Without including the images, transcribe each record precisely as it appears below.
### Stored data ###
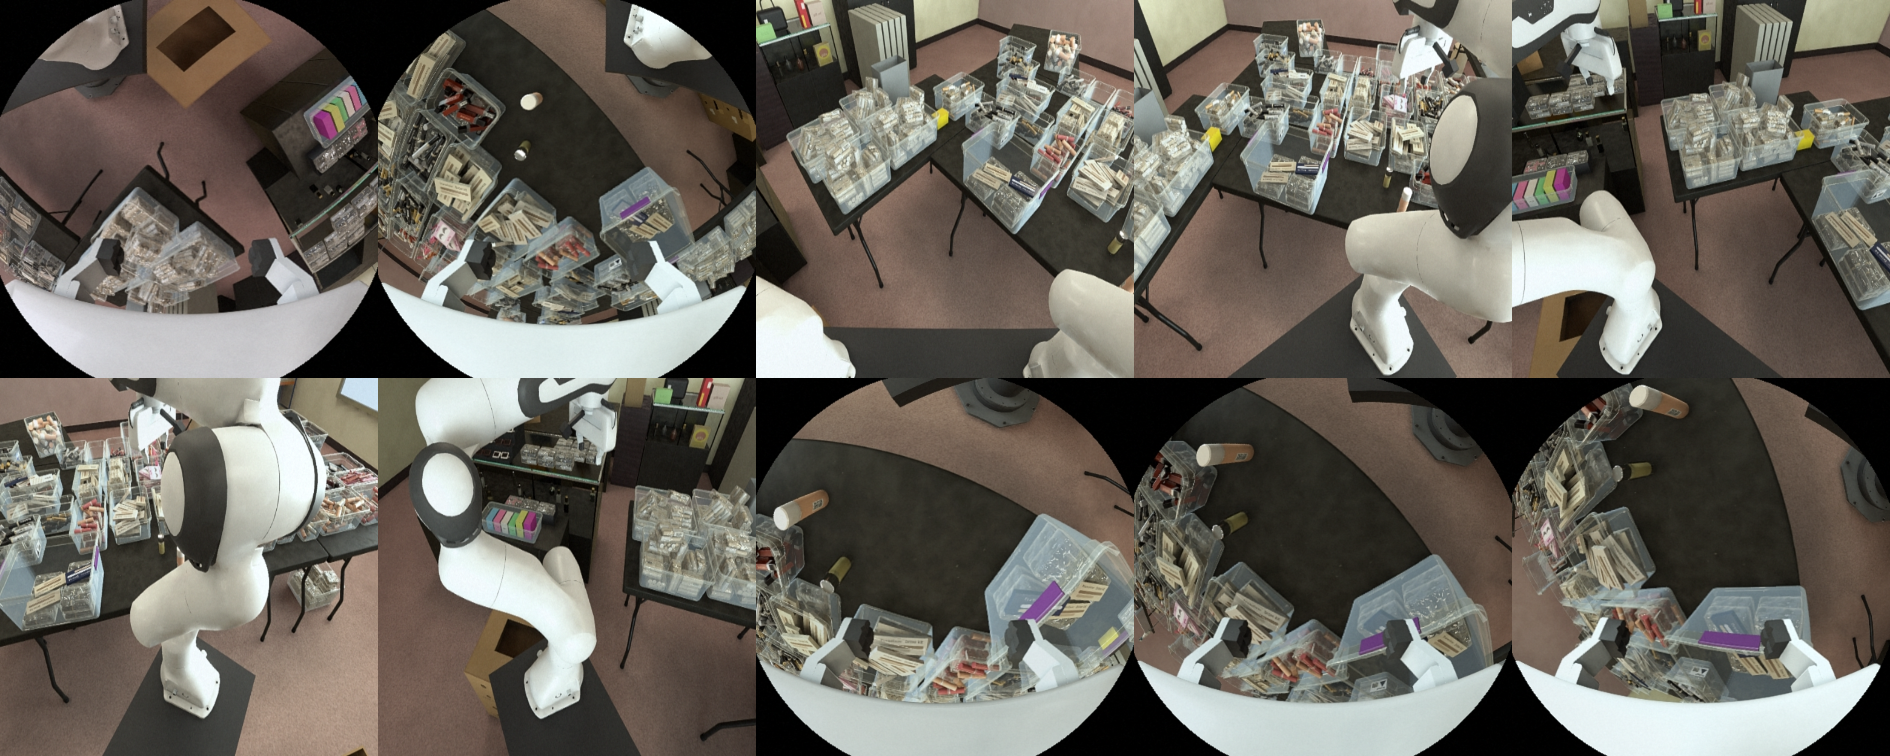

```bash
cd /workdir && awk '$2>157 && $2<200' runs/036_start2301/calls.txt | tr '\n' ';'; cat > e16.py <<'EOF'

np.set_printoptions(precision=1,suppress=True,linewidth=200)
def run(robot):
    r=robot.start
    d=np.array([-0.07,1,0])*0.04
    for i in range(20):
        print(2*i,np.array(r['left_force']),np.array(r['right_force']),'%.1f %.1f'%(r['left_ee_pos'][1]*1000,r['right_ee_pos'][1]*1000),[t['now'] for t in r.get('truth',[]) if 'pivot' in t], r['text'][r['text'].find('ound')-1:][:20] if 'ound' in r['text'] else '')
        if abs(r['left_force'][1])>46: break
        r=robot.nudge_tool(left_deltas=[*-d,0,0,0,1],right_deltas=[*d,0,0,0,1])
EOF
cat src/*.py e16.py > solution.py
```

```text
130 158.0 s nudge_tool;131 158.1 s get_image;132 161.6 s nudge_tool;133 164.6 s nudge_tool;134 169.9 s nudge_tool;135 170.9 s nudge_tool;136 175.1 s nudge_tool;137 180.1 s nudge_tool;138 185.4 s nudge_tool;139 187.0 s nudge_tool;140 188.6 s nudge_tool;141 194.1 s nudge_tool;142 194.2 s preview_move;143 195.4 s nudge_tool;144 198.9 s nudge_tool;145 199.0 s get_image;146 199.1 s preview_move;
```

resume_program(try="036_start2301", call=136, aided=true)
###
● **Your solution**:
```bash
cd /workdir && awk '$2>157 && $2<200' runs/036_start2301/calls.txt | tr '\n' ';'; cat > e16.py <<'EOF'

np.set_printoptions(precision=1,suppress=True,linewidth=200)
def run(robot):
    r=robot.start
    d=np.array([-0.07,1,0])*0.04
    for i in range(20):
        print(2*i,np.array(r['left_force']),np.array(r['right_force']),'%.1f %.1f'%(r['left_ee_pos'][1]*1000,r['right_ee_pos'][1]*1000),[t['now'] for t in r.get('truth',[]) if 'pivot' in t], r['text'][r['text'].find('ound')-1:][:20] if 'ound' in r['text'] else '')
        if abs(r['left_force'][1])>46: break
        r=robot.nudge_tool(left_deltas=[*-d,0,0,0,1],right_deltas=[*d,0,0,0,1])
EOF
cat src/*.py e16.py > solution.py
```

```text
130 158.0 s nudge_tool;131 158.1 s get_image;132 161.6 s nudge_tool;133 164.6 s nudge_tool;134 169.9 s nudge_tool;135 170.9 s nudge_tool;136 175.1 s nudge_tool;137 180.1 s nudge_tool;138 185.4 s nudge_tool;139 187.0 s nudge_tool;140 188.6 s nudge_tool;141 194.1 s nudge_tool;142 194.2 s preview_move;143 195.4 s nudge_tool;144 198.9 s nudge_tool;145 199.0 s get_image;146 199.1 s preview_move;
```

resume_program(try="036_start2301", call=136, aided=true)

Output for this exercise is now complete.